Remember that Mr. Wolfowitz's alleged sin was that he had arranged a job transfer, along with a substantial raise, for his companion Shaha Riza, a bank employee at the time Mr. Wolfowitz took the helm in 2005.
But any suggestion that favoritism had been involved quickly fell apart when it came to light that Mr. Wolfowitz had disclosed the relationship with the bank's board before taking the job; that he had sought to recuse himself from the matter; that the bank's ethics committee had forbidden him from recusing himself; and that the committee had also directed him to arrange a promotion and pay raise for Ms. Riza "on the basis of her qualifying record" and out of concern for the "potential disruption" to her career for a conflict of interest that was not of her own making.
That was it. Yet outside of these columns, few other news outlets could be bothered to report the facts. Was it because Mr. Wolfowitz, as one of the most prominent advocates for deposing Saddam Hussein, was such a convenient media villain? Or because the board and management of the bank were so resistant to Mr. Wolfowitz's aggressive anti-corruption agenda, and all too happy to leak selective and bogus information to suggestible journalists?
The answer was both. In the end, the bank board formally acquitted Mr. Wolfowitz of all charges of ethical misconduct, though it got what it most wanted, which was his resignation. Under successor Robert Zoellick the bank is out of the news and back to the business-as-usual of shoveling money out the door. How wonderful: Its annual claims on the American taxpayer now exceed $2 billion.
As for the IMF, his sexual pursuit of underlings forgiven, Mr. Strauss-Kahn was treated in the media as a hero for pushing vast sums on bankrupt economies like Greece. Even now, with the bailouts failing and their mastermind on bail, he is seen as a visionary brought low by his fatal flaw.
Yet what ought to be clear is that the reason Mr. Strauss-Kahn was so popular within the IMF (female company excepted) was that his own behavior was so in tune with the ethos of the institution. Here is a place where power can be exercised without electoral accountability, privileges can be enjoyed without scrutiny, salaries can be claimed without taxes, and other people's money can be spent with abandon.
He thrived because he enhanced the power of the IMF and did the political bidding of the same European countries that loathed Mr. Wolfowitz's independent streak.

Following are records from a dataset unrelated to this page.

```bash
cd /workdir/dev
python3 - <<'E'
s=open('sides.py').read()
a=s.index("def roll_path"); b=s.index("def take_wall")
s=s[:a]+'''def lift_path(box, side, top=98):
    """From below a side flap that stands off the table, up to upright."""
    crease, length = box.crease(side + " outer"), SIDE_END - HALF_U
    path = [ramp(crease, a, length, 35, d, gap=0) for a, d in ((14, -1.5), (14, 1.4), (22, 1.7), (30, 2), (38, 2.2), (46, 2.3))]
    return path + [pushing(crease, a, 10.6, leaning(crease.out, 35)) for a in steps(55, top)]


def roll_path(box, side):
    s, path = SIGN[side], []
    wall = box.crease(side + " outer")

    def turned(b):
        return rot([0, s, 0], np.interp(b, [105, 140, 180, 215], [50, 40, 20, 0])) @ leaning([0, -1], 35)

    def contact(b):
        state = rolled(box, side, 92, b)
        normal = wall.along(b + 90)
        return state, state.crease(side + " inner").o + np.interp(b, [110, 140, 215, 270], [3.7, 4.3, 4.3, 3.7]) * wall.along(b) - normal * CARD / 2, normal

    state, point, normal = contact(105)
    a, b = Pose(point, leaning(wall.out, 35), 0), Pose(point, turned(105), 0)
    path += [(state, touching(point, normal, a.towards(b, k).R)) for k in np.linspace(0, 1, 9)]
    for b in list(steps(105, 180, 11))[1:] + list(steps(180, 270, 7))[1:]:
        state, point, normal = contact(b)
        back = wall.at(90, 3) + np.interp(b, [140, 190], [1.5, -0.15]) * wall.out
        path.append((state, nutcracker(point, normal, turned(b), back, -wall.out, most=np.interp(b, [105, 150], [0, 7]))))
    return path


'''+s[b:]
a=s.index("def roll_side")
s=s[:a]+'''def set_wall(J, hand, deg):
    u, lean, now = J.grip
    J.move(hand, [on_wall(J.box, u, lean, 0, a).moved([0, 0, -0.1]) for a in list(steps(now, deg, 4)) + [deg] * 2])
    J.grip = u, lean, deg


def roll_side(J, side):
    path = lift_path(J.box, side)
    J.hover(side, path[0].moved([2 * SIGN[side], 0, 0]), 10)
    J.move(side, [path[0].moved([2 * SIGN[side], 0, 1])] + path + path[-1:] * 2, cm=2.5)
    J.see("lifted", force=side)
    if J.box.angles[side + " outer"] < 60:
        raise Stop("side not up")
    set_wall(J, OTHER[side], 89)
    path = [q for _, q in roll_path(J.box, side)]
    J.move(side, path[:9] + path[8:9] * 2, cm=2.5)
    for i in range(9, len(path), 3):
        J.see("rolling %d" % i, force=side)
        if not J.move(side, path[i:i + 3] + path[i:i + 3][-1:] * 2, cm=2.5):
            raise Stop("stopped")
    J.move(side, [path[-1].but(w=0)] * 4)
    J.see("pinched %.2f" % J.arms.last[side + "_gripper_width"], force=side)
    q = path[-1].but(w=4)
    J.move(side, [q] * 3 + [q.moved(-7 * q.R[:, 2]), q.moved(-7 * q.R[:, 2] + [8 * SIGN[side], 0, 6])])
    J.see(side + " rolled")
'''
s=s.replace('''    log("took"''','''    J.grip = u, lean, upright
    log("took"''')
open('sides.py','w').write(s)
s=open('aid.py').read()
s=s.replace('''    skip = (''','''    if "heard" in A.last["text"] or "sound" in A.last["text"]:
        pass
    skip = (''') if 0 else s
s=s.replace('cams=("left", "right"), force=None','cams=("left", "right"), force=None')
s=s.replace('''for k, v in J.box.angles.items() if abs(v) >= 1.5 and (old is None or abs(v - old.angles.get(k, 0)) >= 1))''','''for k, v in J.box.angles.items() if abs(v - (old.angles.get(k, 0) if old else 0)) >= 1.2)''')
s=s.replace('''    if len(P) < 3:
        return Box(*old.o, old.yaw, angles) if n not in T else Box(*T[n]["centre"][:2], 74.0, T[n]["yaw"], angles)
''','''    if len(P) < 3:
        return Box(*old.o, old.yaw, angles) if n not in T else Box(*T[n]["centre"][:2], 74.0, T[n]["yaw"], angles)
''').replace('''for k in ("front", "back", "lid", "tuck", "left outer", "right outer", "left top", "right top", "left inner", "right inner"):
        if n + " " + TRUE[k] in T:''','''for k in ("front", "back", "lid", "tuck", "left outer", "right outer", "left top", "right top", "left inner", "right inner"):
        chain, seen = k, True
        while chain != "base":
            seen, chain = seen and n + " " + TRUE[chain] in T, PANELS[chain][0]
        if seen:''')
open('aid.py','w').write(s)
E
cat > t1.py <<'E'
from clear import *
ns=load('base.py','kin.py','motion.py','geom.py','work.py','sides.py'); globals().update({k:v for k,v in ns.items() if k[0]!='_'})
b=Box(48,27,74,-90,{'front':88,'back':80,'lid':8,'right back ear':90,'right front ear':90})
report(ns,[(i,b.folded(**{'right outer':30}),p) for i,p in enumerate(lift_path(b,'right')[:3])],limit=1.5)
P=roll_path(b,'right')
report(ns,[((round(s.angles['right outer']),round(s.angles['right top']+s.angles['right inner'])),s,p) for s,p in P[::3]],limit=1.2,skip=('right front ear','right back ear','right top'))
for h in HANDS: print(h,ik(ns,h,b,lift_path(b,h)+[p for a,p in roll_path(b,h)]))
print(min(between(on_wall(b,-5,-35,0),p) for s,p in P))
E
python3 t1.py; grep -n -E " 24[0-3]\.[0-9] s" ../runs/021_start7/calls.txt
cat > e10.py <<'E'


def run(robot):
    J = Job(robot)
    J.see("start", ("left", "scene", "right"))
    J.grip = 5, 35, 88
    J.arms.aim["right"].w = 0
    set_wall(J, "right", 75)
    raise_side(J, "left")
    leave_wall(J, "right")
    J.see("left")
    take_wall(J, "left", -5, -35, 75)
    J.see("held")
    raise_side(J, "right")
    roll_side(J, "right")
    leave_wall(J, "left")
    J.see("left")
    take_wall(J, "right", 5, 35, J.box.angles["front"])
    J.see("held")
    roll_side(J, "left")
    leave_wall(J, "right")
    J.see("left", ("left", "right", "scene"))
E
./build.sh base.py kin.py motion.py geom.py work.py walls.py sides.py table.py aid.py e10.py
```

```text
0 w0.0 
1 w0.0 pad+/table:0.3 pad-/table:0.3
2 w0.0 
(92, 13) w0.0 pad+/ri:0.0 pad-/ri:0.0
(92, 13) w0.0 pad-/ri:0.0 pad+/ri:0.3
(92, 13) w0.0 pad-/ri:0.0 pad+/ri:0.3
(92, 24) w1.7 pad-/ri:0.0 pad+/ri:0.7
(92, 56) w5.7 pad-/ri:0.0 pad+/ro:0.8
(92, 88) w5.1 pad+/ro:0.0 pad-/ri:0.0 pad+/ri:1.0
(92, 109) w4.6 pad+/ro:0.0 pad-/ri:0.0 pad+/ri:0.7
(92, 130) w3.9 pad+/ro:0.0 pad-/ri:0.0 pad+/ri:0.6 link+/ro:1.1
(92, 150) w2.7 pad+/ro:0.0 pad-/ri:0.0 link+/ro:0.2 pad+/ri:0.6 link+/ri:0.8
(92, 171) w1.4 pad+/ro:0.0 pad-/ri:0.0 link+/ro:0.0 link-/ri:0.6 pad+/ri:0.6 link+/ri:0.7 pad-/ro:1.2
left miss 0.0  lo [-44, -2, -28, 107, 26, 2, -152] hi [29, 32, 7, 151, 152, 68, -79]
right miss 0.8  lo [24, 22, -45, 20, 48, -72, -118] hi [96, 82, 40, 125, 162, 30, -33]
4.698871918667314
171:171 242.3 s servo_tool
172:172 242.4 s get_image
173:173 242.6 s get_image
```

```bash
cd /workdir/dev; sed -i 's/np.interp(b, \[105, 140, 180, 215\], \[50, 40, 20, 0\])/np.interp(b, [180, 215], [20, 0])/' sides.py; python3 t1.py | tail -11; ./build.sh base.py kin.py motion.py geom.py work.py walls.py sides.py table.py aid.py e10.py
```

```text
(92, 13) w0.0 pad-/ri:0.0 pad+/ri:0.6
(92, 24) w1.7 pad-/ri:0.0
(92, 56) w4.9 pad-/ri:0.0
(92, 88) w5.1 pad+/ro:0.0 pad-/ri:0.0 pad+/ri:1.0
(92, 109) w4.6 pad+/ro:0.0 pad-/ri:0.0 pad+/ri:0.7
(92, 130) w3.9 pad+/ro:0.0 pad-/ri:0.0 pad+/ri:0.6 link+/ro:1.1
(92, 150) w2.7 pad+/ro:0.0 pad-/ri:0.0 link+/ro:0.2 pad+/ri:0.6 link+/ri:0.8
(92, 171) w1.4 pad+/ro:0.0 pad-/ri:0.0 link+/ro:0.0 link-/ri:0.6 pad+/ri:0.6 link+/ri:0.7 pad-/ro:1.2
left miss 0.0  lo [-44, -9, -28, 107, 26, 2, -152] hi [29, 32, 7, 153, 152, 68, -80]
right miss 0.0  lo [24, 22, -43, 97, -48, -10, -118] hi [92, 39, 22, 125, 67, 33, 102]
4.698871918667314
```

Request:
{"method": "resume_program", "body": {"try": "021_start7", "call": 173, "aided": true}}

And—if the allegations against him prove to be true—no wonder DSK felt he could behave with impunity in the comfort of his $3,000-a-night New York City suite.
Mr. Strauss-Kahn will soon face his own reckoning, though we won't hold our breath for any changes in the culture or the mindset of the IMF he once led. As for Mr. Wolfowitz, he long ago proved his innocence. What he has won now—and what his erstwhile detractors should concede—is an additional measure of vindication.